I don't know how long I floated in the void. It couldn't have been long, but one thing you need to know about pokeballs is time has no meaning. When you're in the ball, you don't age any. You don't need food or water, or even air. Hell, you only half exist.
Suddenly, the pokeball opened and I was shot out. If you think being sucked in is bad, imagine being spat out. You're literally being put back together, piece by piece. While it doesn't hurt nearly as much, it feels weird. Especially when it reaches your…private areas.
"Awe, how cute" An annoying voice squeaked. I looked up, and had to shield my eyes with my claws. The sun burned through my eyes, into my brain. In front of me was some kind of giant horrific goddess. Her hair caused her head to look like it was ablaze, the most awful shade of red I had ever seen.
She was wearing a most unusual human clothing, with buttons running up the front and large pockets on the top portion. It was bright and shiny blue, the sun reflected off of it. She had a wide grin, and stupid buck teeth I wanted to knock out. She knelt down in front me.

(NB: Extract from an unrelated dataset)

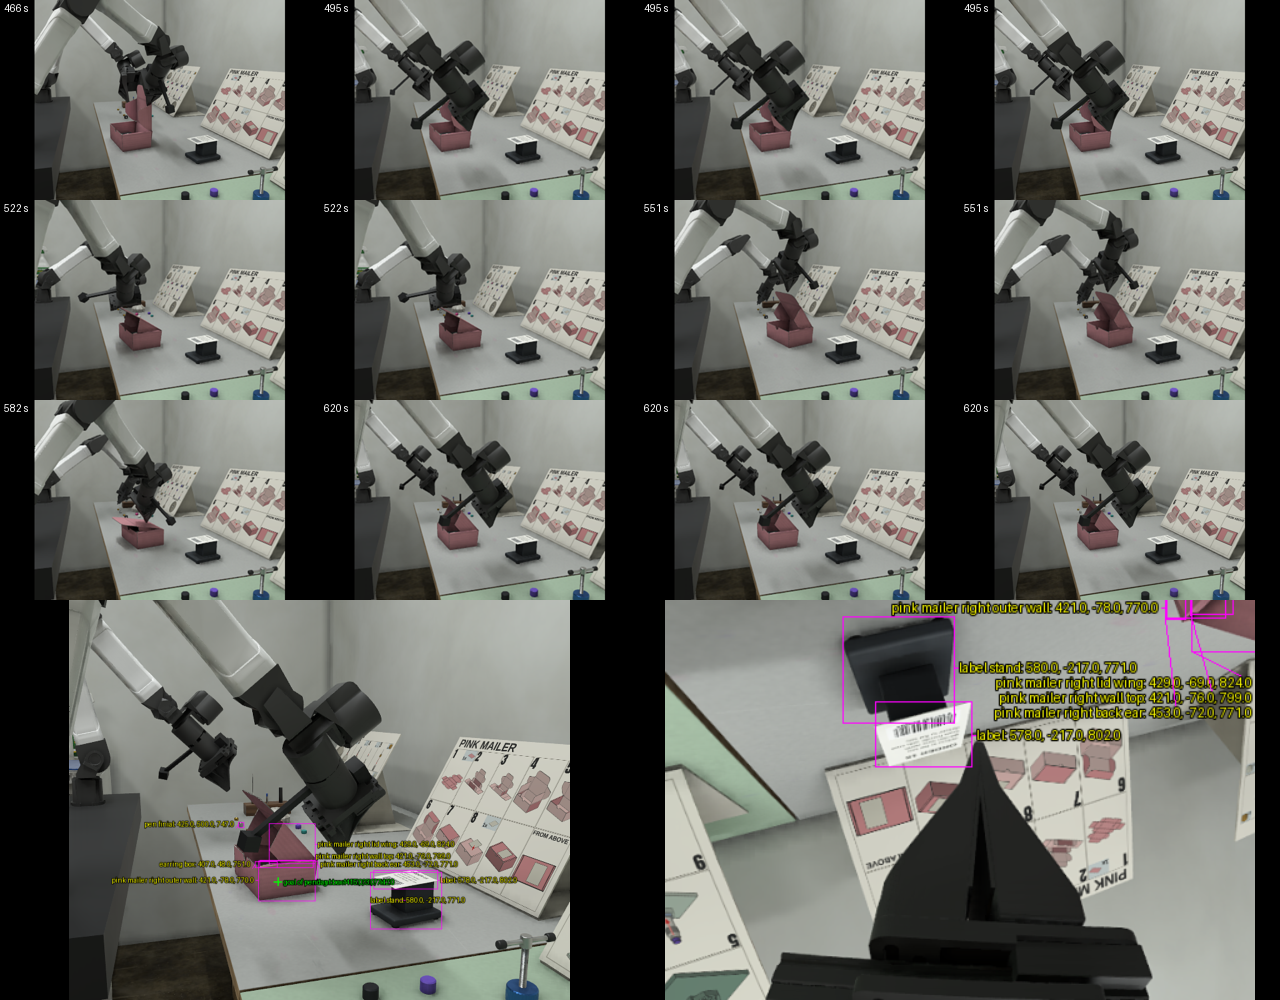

"Hello little one" Little? I was older then she was! "My name is Ro-bin" Dumbass said it extra slow, just in case I didn't get it. "How are you?"
"You yanked me out of my home you bitch! How do you think I am?!" I pulled back my claws and prepared to strike.
That's not a good idea, a voice in my head cried out. A new voice, definitely not my own. Whoever it was, it stopped me from slashing this Robin's ugly face.
"Now, you need a name, don't you" Robin said. "What shall I name you?"
"Humiliated, embarrassed, ashamed" I mumbled, dropping my claw. "Oh Christ, I've been captured by an idiot"
You'll get used to it. The damn voice in my head again.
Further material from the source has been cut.